Williams says Fed could step up QE pace again after tapering

Uncharted Territory

“Because we have this freedom to adjust, how will people interpret it?” he said. “This is uncharted territory.”

Once the Fed does decide to calibrate its bond-buying, its challenge will be to communicate that “these are just adjustments and not strong signals about things going forward,” he added.

Williams was among the first to advocate an open-ended approach to quantitative easing, in which officials specify neither an end-date to the program nor an ultimate amount that they intend to buy. The Fed’s previous two rounds of asset purchases were announced with pre-determined durations and total amounts.

The San Francisco Fed chief last week said the Fed could begin slowing the pace of its purchases as early as this summer and end the program late this year, a forecast that he stressed yesterday was contingent on an economy performing as “hoped and planned.”

“I’m seeing very good signs of improvement, and I want to see even more to be convinced,” he said.

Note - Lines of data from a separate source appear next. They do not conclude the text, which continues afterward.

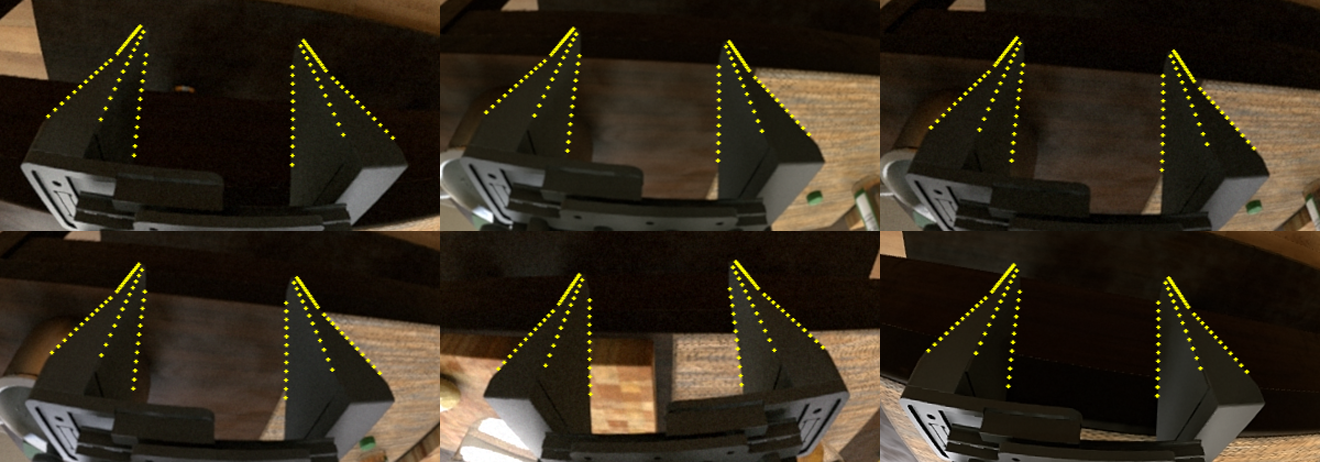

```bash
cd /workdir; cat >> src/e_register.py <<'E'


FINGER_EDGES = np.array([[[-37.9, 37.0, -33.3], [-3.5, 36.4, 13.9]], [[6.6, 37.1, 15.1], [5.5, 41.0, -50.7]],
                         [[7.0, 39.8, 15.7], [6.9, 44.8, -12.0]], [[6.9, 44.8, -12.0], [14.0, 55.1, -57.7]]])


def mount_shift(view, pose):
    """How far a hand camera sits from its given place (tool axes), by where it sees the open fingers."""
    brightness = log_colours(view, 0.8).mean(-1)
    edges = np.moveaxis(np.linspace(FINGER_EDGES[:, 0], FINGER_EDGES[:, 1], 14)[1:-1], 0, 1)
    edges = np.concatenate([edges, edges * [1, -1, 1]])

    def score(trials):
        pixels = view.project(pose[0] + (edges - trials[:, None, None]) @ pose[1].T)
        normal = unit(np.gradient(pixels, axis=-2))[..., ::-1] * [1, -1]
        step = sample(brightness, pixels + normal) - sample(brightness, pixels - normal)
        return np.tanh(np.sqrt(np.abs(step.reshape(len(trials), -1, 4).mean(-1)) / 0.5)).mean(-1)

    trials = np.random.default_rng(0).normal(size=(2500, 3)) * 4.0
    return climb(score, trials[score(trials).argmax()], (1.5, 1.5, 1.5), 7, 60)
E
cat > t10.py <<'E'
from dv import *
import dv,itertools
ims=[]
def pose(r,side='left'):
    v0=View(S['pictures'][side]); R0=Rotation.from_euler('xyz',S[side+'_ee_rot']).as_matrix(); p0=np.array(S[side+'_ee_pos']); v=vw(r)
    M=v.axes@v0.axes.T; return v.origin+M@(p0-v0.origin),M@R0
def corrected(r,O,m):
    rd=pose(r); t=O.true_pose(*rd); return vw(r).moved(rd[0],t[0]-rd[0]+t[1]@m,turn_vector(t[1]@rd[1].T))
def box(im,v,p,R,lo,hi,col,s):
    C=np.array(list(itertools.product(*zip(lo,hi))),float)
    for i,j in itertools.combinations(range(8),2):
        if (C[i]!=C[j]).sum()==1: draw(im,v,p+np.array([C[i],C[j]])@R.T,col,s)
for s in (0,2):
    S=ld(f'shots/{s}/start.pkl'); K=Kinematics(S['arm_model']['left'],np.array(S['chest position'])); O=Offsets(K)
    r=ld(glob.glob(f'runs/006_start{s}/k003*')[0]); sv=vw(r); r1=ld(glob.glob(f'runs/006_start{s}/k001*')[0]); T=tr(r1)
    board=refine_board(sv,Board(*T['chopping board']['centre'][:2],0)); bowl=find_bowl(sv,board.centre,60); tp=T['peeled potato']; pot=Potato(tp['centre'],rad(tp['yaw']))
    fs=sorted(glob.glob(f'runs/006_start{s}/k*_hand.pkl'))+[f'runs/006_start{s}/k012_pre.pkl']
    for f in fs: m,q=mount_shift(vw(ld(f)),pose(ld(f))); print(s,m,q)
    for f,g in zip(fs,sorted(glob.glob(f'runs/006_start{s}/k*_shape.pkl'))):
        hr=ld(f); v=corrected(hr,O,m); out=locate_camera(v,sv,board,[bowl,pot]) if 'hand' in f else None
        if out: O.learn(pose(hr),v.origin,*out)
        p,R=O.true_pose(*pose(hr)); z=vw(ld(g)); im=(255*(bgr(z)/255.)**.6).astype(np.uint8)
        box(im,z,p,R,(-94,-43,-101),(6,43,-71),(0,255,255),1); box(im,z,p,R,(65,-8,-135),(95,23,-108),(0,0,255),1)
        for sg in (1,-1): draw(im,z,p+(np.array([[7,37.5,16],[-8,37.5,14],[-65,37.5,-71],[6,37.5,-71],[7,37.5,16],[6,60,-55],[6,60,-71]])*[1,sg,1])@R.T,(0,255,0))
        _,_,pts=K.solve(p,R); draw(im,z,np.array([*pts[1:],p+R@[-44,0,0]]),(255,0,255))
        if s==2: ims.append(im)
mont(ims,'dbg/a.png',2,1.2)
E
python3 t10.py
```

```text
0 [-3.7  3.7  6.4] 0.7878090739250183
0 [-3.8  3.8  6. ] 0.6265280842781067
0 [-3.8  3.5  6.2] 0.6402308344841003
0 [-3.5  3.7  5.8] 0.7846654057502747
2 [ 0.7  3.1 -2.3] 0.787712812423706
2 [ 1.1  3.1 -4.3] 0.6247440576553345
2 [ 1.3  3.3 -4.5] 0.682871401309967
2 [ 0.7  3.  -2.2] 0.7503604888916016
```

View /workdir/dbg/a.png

He’s looking “for a broad set of indicators that give me confidence that the recovery is on a very solid footing,” he said, citing not only the unemployment rate but also measures like private payroll growth, unemployment claims and the rate at which people quit their jobs.

Jobs Report

Jobless claims decreased by 23,000 to 340,000 in the week ended May 18, Labor Department figures showed today. Payrolls grew by 165,000 in April and the unemployment rate fell to a four-year low of 7.5 percent, Labor Department figures showed May 3. The Federal Open Market Committee said May 1 that it will keep buying $85 billion in bonds per month, adding that it’s prepared to accelerate or slow those purchases in response to both the labor market and inflation.

While “the more likely scenario” is for a reduction in the pace of bond-buying, “there’s definitely space if appropriate” to buy bonds at a rate even greater than the current $85 billion, Williams said.

The San Francisco district bank head joined policy makers, including the St. Louis Fed’s James Bullard, who have said a recent slowdown in inflation may complicate the Fed’s decision to moderate and end the bond purchases.